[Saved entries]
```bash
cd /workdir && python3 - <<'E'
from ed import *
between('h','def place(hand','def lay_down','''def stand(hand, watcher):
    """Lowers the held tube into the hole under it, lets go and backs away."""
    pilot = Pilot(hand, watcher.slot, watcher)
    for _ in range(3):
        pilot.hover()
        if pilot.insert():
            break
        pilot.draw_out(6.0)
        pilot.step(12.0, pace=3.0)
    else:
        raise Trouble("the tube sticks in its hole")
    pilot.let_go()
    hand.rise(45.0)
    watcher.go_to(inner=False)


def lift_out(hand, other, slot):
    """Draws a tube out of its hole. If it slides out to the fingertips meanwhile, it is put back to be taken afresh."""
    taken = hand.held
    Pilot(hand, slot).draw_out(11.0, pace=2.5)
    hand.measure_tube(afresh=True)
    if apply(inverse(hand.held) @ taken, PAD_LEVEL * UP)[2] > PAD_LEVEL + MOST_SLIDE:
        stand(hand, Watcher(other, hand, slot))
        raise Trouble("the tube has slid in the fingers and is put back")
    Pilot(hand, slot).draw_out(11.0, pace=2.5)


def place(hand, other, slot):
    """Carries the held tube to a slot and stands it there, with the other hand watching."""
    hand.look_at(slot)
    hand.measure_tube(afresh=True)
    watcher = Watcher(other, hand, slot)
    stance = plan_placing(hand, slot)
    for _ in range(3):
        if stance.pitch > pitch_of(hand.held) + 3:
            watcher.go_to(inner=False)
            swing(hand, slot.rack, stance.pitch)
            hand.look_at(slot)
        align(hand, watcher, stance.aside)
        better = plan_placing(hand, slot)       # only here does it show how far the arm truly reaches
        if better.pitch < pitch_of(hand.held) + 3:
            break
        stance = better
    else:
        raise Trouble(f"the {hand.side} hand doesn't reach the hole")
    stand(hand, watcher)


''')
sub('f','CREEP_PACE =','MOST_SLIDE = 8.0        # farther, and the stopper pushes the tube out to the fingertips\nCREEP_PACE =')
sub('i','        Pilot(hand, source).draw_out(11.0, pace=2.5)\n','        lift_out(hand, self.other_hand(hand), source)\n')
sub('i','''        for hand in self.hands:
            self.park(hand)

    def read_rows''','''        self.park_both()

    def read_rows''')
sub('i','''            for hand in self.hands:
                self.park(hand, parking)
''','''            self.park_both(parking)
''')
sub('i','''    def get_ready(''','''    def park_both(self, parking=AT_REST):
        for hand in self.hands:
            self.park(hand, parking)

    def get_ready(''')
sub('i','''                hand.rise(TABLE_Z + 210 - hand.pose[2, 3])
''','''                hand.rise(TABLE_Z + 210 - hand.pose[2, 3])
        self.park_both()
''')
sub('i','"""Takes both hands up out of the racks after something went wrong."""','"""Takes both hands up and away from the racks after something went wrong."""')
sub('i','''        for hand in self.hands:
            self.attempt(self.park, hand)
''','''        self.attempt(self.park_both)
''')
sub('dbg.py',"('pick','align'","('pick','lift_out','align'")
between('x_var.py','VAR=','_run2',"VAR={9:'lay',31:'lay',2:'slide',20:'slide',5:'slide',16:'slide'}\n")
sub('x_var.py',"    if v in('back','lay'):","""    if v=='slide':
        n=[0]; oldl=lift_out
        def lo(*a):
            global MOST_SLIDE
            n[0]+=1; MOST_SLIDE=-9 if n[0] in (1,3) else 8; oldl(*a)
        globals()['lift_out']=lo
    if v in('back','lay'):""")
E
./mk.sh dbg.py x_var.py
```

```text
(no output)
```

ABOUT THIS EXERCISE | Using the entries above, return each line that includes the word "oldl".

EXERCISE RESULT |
        n=[0]; oldl=lift_out
            n[0]+=1; MOST_SLIDE=-9 if n[0] in (1,3) else 8; oldl(*a)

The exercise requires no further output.